My naturopath prescribed supplements. Lots of stuff for night time, going to bed. Like chamomile tea, melatonin, magnesium ortate (for muscle pain), ashwagandha, and L-theanine. And some stuff to perk up in the morning, like DHEA drops. The general idea is to over time nudge the daily cortisol and adrenaline cycle back to "normal".
I'm not recommending this stuff. Just relating what I did, experimented with. For all I know, all the benefits were due to placebo effect. And being very motivated to fix my sleep.
I had first read up on each supplement. I figured none were harmful (to me). So the worst that'd happen is I'd waste some money.
2)
I'm skeptical of naturopathy and against homeopathy. In the future, I believe we'll call the good (useful) bits "nutrition", which will just be rolled up into wellness and eating right.

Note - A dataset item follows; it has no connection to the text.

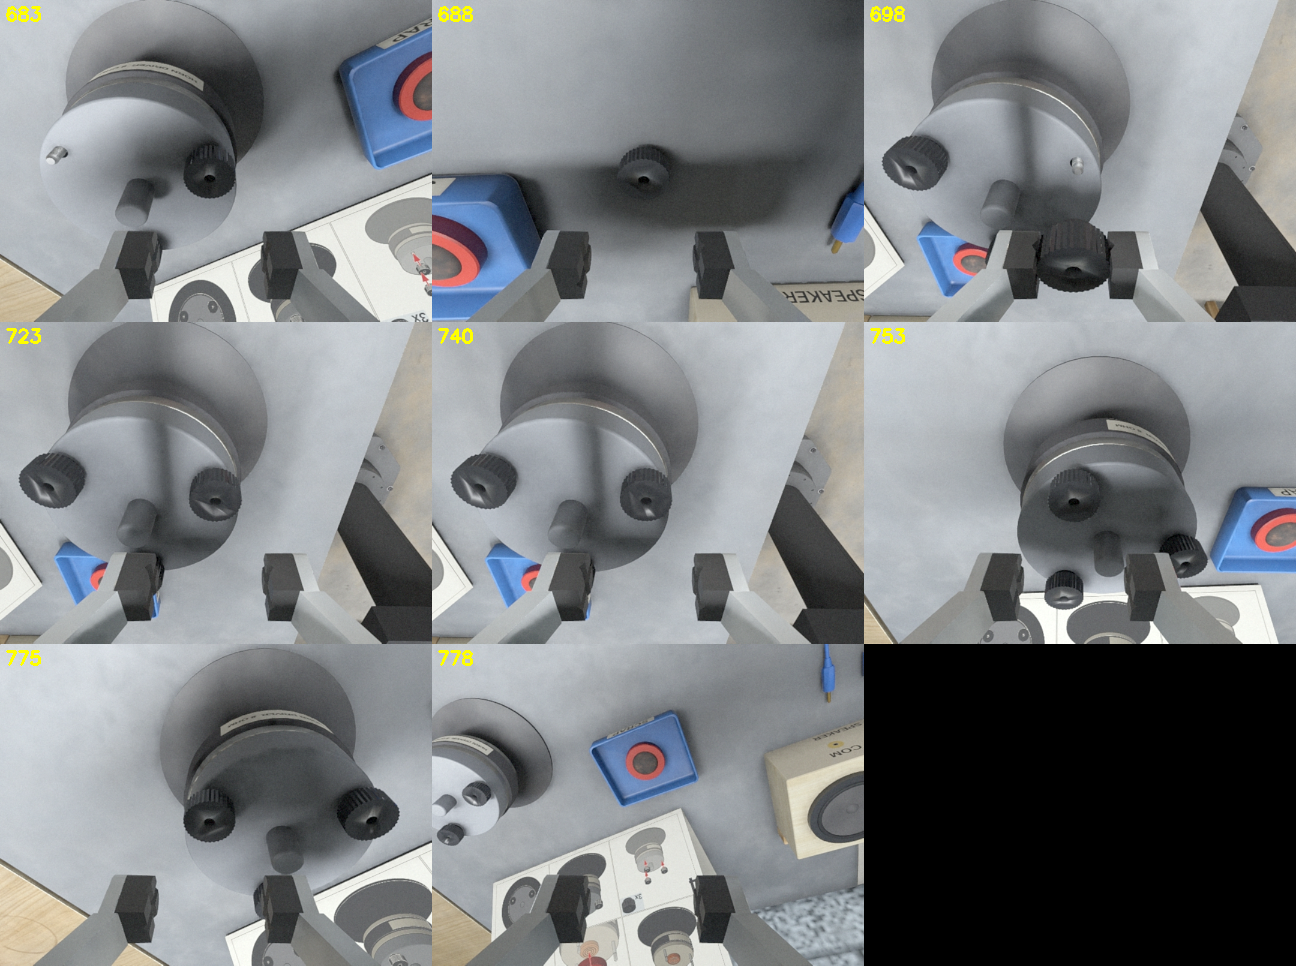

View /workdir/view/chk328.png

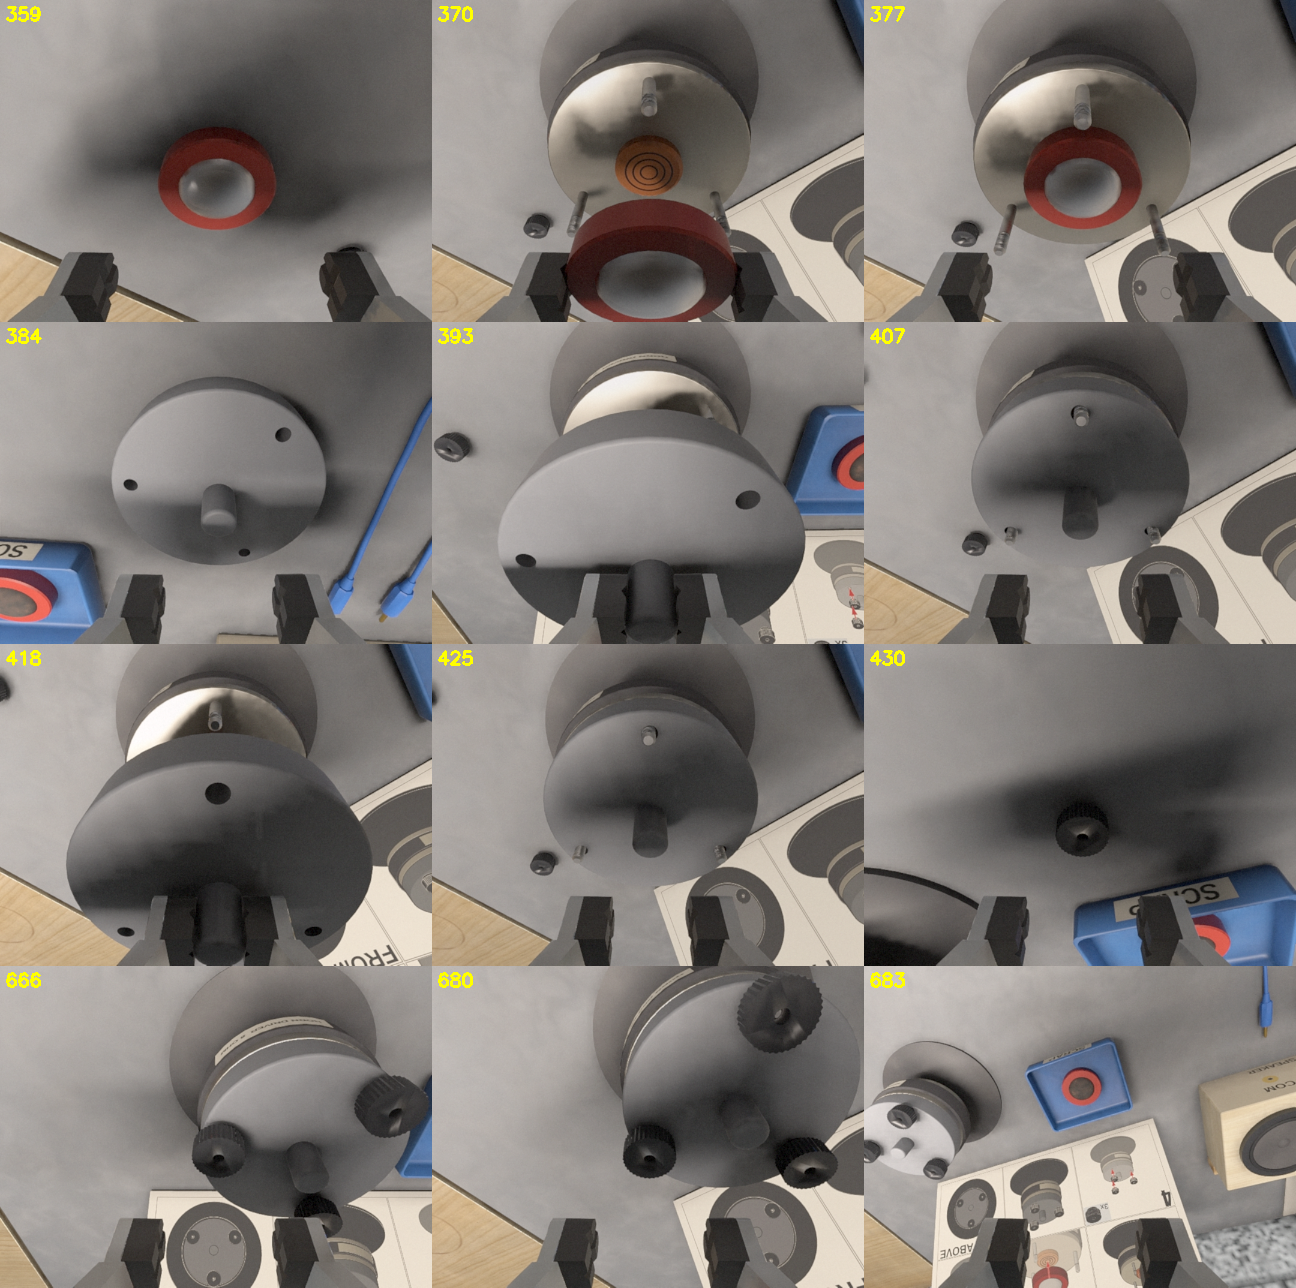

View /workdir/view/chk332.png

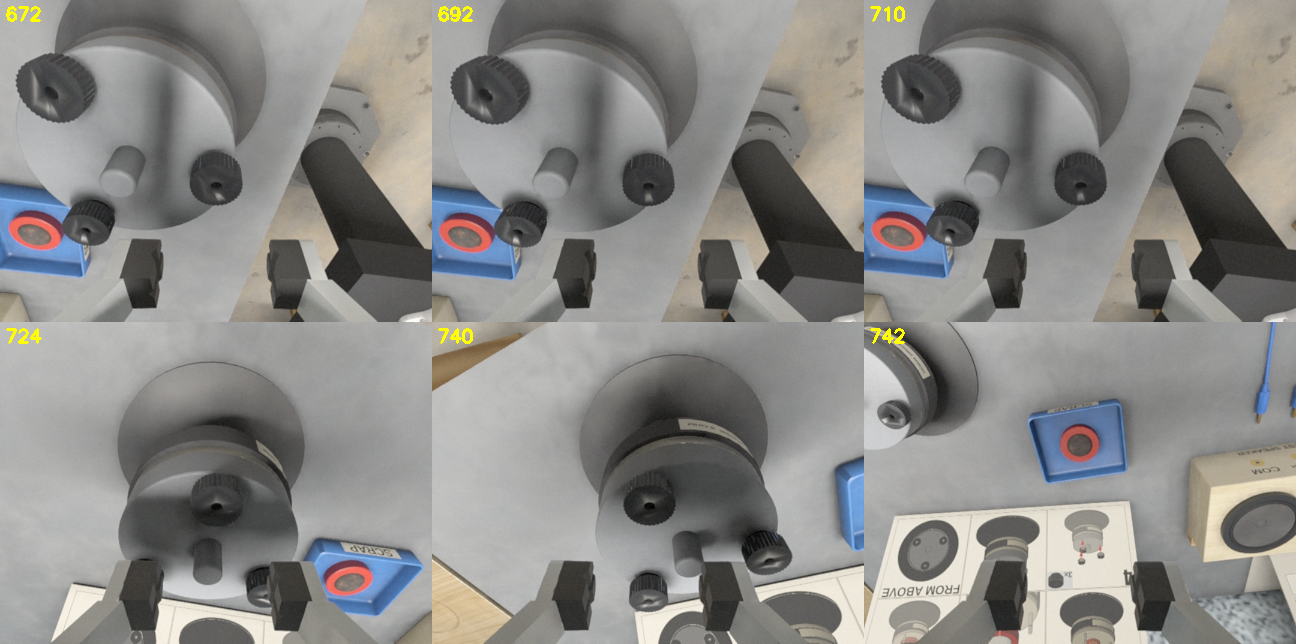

Probably the biggest benefit of having a naturopath (that I liked) was life coach stuff, being accountable to someone. In that way, I got lucky with the 3rd practitioner. The first two I consulted were total quacks.
3)
I did test my daily cortisol level cycle. Spit tests. At the time, the support for the accuracy of these tests was pretty thin. Even so, my tests before, during, after adopting my sleep hygiene regiment seemed to indicate that my cycle became "normal".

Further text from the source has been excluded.